CompressorBoy 18.04.2012
Top-Entscheider glauben an deutsche Wirtschaft... So so. Aber schön, dass wir mal drüber gesprochen haben.
2.
kantundco 18.04.2012
Und die sind es, die den ganzen Mist zahlen müssen, wenn es schief geht. Und auf die Straße gehen. Und die Top-Entscheider zuhause besuchen, wenn sie nichts mehr zu fressen haben...
3. jaja
rabenkrähe 18.04.2012
Zitat von sysopDeutschlands Führungskräfte sind überzeugt: Dem Land steht eine gute Zukunft bevor. Laut einer Studie glauben 92 Prozent, dass es seine technologische Spitzenstellung halten kann. Die Mehrheit wünscht sich eine stärkere europäische Kooperation, zweifelt aber an der Machbarkeit. Umfrage: Top-Entscheider glauben an deutsche Wirtschaft - SPIEGEL ONLINE (http://www.spiegel.de/wirtschaft/unternehmen/0,1518,828276,00.html)

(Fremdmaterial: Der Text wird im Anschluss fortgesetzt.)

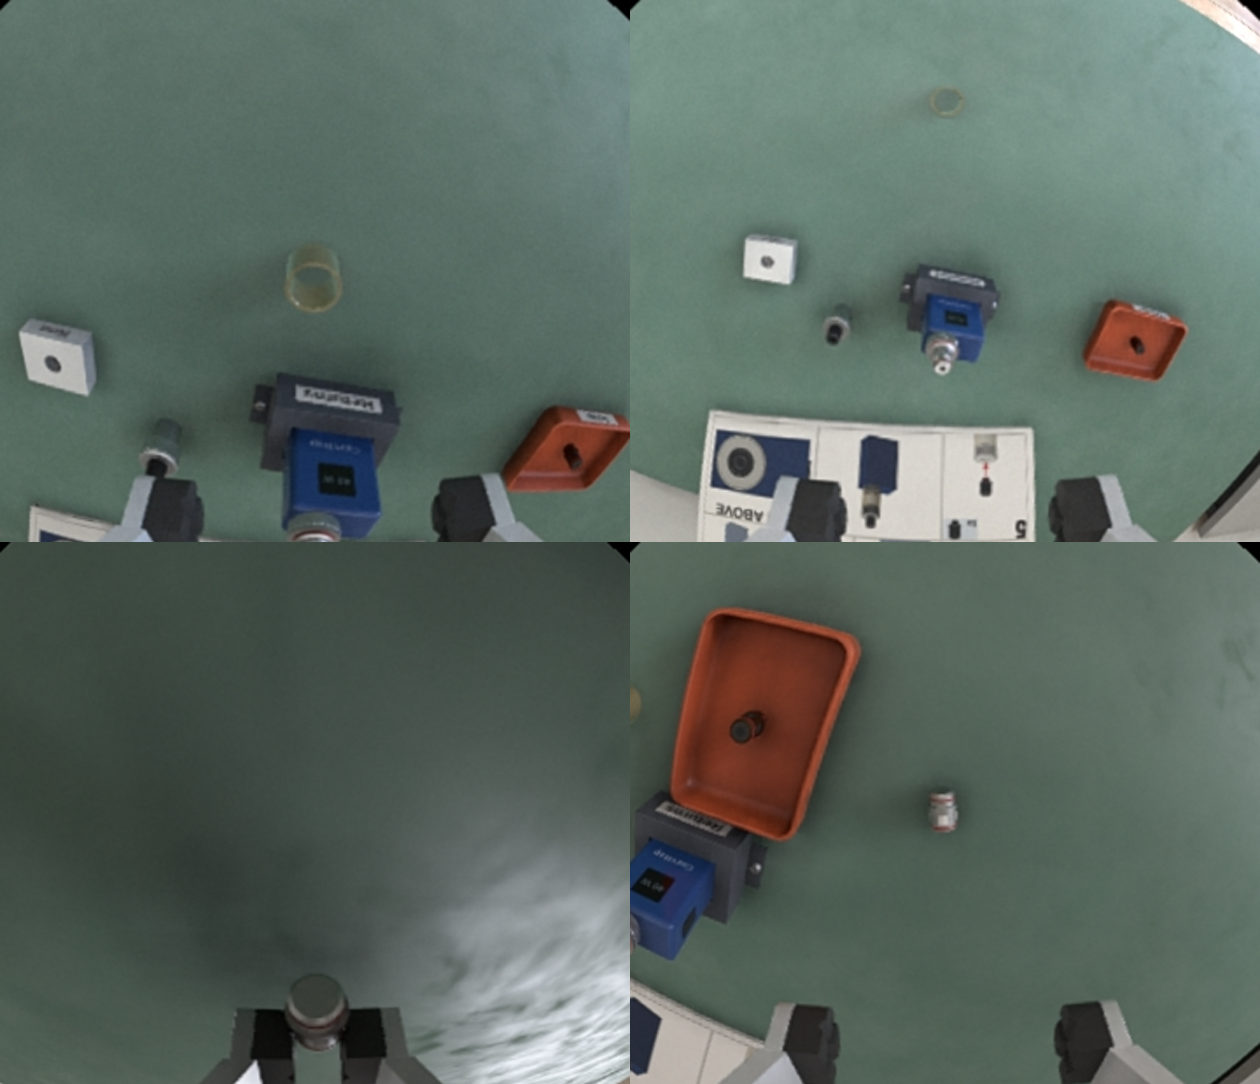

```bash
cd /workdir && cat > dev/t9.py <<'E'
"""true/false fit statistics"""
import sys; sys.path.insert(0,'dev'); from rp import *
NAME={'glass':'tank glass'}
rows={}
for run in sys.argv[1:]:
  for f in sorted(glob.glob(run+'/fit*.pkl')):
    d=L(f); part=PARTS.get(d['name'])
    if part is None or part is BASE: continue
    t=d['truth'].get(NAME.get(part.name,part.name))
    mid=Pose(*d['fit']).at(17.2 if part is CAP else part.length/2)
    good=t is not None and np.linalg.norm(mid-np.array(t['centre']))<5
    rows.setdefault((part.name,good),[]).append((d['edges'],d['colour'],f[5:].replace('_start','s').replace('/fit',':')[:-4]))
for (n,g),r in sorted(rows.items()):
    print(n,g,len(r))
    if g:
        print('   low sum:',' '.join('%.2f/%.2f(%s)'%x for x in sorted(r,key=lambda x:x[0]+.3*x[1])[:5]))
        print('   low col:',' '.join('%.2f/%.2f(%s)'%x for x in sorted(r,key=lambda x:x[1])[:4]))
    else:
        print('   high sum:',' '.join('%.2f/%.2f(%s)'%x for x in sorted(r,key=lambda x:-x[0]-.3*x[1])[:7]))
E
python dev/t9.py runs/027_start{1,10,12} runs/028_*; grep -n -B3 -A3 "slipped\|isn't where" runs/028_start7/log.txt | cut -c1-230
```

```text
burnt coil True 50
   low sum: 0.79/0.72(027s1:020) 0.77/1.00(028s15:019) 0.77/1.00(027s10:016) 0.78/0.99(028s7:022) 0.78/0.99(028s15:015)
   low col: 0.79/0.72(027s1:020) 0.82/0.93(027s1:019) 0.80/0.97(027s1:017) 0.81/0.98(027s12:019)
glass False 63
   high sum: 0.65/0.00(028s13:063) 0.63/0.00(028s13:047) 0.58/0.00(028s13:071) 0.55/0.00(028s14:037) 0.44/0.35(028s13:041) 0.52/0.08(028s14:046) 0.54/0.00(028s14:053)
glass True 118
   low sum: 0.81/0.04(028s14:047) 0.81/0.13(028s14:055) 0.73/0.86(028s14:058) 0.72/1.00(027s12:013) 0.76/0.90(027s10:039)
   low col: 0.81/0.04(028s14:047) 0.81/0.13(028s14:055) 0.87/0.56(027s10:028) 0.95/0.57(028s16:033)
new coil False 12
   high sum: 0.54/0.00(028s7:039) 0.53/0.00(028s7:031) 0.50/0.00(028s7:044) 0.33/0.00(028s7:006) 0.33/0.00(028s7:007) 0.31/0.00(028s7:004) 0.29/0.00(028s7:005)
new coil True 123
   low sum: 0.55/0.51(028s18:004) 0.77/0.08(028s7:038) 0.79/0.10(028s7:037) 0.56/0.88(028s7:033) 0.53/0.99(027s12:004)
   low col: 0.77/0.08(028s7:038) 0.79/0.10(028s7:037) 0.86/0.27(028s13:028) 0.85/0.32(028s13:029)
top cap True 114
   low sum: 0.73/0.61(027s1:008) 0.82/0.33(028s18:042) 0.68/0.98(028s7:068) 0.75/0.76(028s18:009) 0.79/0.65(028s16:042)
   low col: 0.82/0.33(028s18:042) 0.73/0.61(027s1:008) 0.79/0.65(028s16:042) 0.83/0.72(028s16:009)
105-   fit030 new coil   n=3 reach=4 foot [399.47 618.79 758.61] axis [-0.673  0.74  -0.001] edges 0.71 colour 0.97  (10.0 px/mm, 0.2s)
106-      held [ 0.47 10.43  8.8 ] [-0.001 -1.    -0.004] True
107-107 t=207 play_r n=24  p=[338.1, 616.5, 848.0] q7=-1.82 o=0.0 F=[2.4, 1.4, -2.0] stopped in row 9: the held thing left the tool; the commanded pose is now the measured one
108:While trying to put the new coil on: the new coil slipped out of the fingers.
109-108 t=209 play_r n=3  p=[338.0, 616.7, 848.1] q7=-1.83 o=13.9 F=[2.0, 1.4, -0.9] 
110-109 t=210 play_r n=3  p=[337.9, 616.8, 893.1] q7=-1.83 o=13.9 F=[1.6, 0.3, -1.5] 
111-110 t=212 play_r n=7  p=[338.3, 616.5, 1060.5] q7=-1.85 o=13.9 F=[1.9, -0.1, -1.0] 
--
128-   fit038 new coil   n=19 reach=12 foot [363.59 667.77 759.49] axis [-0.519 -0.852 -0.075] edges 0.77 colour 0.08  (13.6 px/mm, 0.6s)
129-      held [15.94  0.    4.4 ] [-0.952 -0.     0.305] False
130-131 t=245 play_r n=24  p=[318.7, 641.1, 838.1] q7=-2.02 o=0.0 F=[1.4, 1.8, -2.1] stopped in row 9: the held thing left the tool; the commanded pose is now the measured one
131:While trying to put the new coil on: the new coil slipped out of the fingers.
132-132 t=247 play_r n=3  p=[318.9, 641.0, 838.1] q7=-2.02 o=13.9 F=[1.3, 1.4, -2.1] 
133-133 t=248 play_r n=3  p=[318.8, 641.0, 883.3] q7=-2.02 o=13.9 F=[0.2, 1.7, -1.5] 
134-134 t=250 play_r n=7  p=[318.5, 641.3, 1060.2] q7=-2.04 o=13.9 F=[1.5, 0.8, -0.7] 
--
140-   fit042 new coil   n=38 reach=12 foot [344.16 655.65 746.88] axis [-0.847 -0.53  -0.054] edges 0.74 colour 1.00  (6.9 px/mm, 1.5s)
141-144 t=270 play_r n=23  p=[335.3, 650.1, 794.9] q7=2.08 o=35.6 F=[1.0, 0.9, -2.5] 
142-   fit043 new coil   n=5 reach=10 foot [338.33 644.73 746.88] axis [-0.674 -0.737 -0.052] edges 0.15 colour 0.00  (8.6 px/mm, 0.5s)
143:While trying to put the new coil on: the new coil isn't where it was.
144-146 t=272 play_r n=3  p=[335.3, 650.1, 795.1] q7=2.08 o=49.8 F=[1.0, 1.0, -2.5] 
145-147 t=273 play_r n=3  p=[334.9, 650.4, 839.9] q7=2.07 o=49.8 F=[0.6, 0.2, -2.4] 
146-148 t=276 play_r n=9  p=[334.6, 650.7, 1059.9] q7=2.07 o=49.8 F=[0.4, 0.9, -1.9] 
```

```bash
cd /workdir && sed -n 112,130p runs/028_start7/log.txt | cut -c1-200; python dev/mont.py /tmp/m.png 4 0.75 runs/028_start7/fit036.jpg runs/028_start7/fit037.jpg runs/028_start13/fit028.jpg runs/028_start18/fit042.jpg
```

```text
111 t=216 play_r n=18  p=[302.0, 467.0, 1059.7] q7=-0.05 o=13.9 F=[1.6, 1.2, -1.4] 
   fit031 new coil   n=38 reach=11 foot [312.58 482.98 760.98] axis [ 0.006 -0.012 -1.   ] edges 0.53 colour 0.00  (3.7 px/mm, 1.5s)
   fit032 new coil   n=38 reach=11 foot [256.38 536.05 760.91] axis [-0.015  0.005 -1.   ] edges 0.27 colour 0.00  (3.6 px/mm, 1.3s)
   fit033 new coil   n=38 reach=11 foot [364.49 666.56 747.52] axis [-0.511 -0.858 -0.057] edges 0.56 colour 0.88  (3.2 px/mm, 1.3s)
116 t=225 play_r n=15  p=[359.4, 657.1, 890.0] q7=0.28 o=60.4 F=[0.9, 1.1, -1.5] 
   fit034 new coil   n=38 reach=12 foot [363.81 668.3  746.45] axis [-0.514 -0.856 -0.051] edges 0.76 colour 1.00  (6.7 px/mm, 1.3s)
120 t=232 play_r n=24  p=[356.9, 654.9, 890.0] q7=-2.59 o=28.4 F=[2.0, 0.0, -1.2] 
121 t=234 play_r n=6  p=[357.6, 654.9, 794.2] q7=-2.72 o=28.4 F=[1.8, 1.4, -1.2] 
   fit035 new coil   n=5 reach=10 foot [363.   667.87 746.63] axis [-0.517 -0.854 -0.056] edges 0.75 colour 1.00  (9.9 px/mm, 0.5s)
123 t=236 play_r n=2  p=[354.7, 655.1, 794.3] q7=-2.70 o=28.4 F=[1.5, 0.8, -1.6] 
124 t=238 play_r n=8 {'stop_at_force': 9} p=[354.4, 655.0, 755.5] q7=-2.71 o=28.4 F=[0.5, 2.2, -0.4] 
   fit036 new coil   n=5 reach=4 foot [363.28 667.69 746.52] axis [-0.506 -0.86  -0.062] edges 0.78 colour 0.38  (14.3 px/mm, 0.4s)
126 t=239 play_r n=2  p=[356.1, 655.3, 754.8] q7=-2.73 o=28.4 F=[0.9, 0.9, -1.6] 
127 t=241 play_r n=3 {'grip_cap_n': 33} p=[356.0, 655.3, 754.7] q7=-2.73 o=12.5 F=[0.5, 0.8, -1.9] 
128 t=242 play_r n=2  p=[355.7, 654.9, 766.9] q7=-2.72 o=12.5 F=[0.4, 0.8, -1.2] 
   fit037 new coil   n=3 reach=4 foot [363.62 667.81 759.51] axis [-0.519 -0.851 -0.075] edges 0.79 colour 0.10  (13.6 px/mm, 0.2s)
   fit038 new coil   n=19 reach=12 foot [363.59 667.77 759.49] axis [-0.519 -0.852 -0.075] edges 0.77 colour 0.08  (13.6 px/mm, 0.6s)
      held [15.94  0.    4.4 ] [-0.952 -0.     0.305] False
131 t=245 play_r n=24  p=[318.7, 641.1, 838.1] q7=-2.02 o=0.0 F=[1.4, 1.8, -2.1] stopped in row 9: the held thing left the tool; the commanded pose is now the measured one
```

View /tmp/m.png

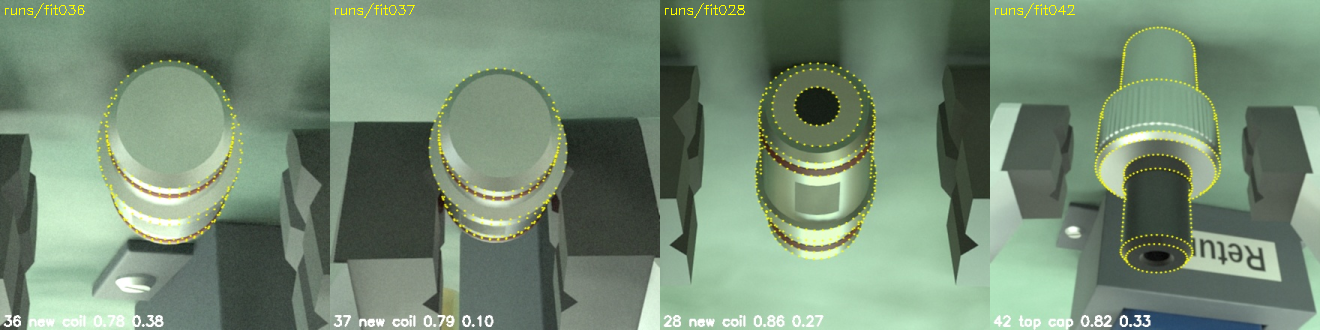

...... Die deutsche Wirtschaft entwickelt sich zur Riesenblase. Investoren legen immer mehr Geld hier an, treiben die Immobilienpreise in die Höhe und suchen Halt in einer Oase des Wachstums und der Prospektivität. Nur entstand diese Oasigkeit durch ein darbendes Europa und durch die Ungleichgewichte in Europa, die monetär Deutschland in unglaublicher Art stützen. Solange Deutschland dafür für die zunehmende Schulden- und Fehllage anderer aufkommt, wird das zähneknirschend hingenommen, was aber passiert, wenn die Blase platzt, weil Europas Siechtum Deutschland einholt? Dann wird Deutschland schlagartig vor den Alternativen stehen, entweder für Schräglagen aufzukommen, die das eigene Vermögen übersteigen, oder aus dieser EU auszusteigen (eventuell einen neuen oder geteilten Verbund anzustreben). Beide Alternativen sind wenig verheißungsvoll! rabenkrähe
4. Zeit, die 10 jährige Lohnpause nachzuholen
sophismos999 19.04.2012
es ist nun Zeit, die Zehnjährige Lohnpause nachzuholen. Also: 10 Jahre * 7% = 70% Lohnerhöhung wäre doch nun angebracht. Wenn wir Billionen für Bankenrettungsschirme (EFSF, ESM, IWF, Target-2) haben, dann sollte doch bei denjenigen, die alles erwirtschaftet haben, doch ein paar Brotkrumen mehr ankommen. Momentan sieht die Lage derjenigen, die für den Wohlstand als Generatoren tätig sind, die Lage grauenvoll aus. In kaum einem Drittwelt-Land der Welt haben Lehrer die Schwierigkeit, daß Kinder aus Hunger dem Unterricht nicht folgeleisten können - nur in Deutschland ist das bittere Alltagsrealität.